Rock bottom: Biden's net favorable rating now lower than Trump's

AP Photo/Carolyn Kaster

It’s a real achievement to lose a popularity contest to a one-term twice-impeached president who never won the popular vote. Take a bow, Joe.


He’s within two-tenths of a point of being viewed less favorably overall than a guy whose last meaningful act in office was inciting an attempted putsch. This morning’s garbage jobs report may get him there once the economic news begins percolating among the public.

It could be worse for him. He could be Kamala Harris.

His political fate is now at the mercy of forces beyond his control. Today he conceded publicly that he won’t be keeping his famous promise to “shut down the virus,” amending it by saying that we’ll eventually be able to control COVID better than we are right now. Which is true, but not a lot different from saying “hey, all pandemics end eventually.”

Herd immunity will happen, slowly but surely (but mostly slowly). When in doubt, remember the official White House COVID strategy: Cross your fingers and pray.

The problem for Biden’s party and the many political professionals it employs is that they’re obliged to be proactive in messaging for the midterms even though how they fare will depend much more on forces like inflation and the emergence of new variants than anything they could say.

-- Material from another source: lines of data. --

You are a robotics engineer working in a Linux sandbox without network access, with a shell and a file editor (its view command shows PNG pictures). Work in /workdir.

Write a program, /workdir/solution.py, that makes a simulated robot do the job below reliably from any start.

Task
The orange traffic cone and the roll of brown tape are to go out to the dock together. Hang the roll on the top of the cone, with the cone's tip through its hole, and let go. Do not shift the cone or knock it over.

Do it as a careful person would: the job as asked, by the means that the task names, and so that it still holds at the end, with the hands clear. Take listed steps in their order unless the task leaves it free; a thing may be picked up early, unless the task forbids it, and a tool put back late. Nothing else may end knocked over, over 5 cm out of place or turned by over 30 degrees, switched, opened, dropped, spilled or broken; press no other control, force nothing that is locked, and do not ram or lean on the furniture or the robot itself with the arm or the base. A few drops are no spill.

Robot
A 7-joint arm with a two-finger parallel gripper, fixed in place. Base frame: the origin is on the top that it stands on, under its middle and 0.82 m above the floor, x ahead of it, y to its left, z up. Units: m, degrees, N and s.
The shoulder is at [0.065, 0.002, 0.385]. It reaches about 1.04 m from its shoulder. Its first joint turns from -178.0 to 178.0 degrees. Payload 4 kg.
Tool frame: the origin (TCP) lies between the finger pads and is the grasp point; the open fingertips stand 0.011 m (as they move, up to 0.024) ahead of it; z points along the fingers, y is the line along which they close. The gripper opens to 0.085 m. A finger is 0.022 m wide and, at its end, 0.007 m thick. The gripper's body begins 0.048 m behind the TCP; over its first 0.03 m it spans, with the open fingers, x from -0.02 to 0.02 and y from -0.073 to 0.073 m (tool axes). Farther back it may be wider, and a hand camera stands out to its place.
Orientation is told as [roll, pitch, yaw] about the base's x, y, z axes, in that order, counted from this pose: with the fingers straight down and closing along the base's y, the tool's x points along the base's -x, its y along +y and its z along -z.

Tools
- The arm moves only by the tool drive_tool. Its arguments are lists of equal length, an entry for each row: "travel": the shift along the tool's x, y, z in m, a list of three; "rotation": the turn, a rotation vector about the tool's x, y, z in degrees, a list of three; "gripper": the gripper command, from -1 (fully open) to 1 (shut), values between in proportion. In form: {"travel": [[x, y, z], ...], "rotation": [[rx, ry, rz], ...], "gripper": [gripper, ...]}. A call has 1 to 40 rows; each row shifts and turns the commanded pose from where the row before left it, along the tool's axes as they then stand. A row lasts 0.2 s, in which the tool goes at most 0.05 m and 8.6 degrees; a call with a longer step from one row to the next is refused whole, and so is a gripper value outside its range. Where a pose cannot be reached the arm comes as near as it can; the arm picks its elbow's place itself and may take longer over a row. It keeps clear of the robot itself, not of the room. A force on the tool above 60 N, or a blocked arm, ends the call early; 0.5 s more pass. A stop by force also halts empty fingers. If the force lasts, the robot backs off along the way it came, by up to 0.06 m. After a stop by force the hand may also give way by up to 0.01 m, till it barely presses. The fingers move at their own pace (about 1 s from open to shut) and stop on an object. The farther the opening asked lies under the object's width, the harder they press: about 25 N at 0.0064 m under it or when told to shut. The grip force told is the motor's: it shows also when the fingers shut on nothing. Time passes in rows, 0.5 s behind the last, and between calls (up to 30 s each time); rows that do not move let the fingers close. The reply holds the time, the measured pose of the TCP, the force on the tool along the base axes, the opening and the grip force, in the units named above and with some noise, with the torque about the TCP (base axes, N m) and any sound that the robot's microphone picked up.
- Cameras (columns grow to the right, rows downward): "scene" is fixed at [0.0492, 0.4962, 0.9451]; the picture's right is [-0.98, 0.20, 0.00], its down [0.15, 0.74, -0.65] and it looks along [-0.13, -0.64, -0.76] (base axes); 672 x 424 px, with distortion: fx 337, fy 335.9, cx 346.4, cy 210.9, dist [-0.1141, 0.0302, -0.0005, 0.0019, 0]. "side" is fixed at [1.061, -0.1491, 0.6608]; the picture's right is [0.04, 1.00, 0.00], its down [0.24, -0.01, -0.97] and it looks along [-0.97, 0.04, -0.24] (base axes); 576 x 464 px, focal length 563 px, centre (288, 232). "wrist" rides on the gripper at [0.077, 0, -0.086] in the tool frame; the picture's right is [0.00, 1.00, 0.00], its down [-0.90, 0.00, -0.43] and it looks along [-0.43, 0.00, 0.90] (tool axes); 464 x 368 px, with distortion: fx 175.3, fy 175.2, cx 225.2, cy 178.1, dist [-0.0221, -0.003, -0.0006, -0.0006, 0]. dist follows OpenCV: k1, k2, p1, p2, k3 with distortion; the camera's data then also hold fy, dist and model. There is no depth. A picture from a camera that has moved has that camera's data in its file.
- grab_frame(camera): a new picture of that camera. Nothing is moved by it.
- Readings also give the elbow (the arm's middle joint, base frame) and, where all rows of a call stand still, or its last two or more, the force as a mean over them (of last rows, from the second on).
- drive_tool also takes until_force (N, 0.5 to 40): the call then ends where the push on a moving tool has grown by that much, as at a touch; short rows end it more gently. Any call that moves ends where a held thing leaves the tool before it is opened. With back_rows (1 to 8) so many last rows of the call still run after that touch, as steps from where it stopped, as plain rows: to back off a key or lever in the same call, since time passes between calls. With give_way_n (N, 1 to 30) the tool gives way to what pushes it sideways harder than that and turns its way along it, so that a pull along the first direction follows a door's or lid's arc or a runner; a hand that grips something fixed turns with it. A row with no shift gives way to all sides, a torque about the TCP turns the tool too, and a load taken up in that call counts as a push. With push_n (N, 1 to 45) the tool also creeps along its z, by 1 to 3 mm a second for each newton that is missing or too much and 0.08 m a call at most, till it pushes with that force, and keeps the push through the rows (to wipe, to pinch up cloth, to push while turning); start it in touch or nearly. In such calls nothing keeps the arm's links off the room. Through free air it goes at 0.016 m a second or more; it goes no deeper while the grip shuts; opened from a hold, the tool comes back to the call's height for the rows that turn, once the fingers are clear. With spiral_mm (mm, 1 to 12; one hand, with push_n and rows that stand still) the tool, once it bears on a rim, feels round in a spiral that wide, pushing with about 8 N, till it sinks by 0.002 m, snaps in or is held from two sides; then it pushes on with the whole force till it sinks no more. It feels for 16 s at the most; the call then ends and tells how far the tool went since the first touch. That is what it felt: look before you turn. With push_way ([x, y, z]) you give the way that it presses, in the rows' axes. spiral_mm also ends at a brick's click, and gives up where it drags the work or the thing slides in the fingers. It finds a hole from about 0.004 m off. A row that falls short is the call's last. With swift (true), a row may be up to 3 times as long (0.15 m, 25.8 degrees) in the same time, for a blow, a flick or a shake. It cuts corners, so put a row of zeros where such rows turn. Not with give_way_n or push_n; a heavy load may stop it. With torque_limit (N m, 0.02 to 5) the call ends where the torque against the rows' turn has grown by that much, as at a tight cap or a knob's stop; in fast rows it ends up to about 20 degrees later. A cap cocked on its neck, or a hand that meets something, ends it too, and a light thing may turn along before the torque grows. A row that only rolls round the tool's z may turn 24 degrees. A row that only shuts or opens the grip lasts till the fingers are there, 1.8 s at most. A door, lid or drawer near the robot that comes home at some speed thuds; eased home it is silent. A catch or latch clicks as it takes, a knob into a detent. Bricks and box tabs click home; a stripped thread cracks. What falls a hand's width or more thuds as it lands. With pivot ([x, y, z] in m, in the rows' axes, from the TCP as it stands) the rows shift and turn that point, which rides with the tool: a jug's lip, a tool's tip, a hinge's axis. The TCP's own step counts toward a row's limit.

So, per CNN, in their quest for a winning campaign pitch, they’re going with … one of the most futile angles they could choose.


House Democrats’ campaign arm is leaning into a strategy of linking Republicans to the January 6 insurrection amid the one-year anniversary of the US Capitol riot, even as some in the Democratic Party debate how much to talk about the deadly attack on the campaign trail.

The Democratic Congressional Campaign Committee rolled out a new splash page on its website Thursday featuring a banner declaring that “Republicans incited an insurrection” against the backdrop of pictures of the pro-Trump mob as they stormed the Capitol. The page also highlights the 139 Republicans who voted to overturn the 2020 election, as well as GOP lawmakers and congressional candidates who may have promoted the “Stop the Steal” rally or movement.

That comes in addition to a new DCCC memo, obtained by CNN, vowing to remind voters that many Republicans not only fueled the effort to subvert democracy by embracing former President Donald Trump’s election lies, but spent the past year trying to downplay or dismiss the violent attack.

Outside groups are doing it too. One new Super PAC called Stop Him Now aims to link Republican candidates who lie about the 2020 election to Trump, hoping to leverage his unpopularity. That might work if he was vastly less popular than the head of the Democratic Party, but as we’ve seen, he isn’t. And it’s unnecessary regardless: Trump will spend plenty of time and energy over the next 10 months reminding swing voters who he is and what he thinks. If they don’t recoil at what he has to say on the stump, no Democratic attack ad will persuade them to do so.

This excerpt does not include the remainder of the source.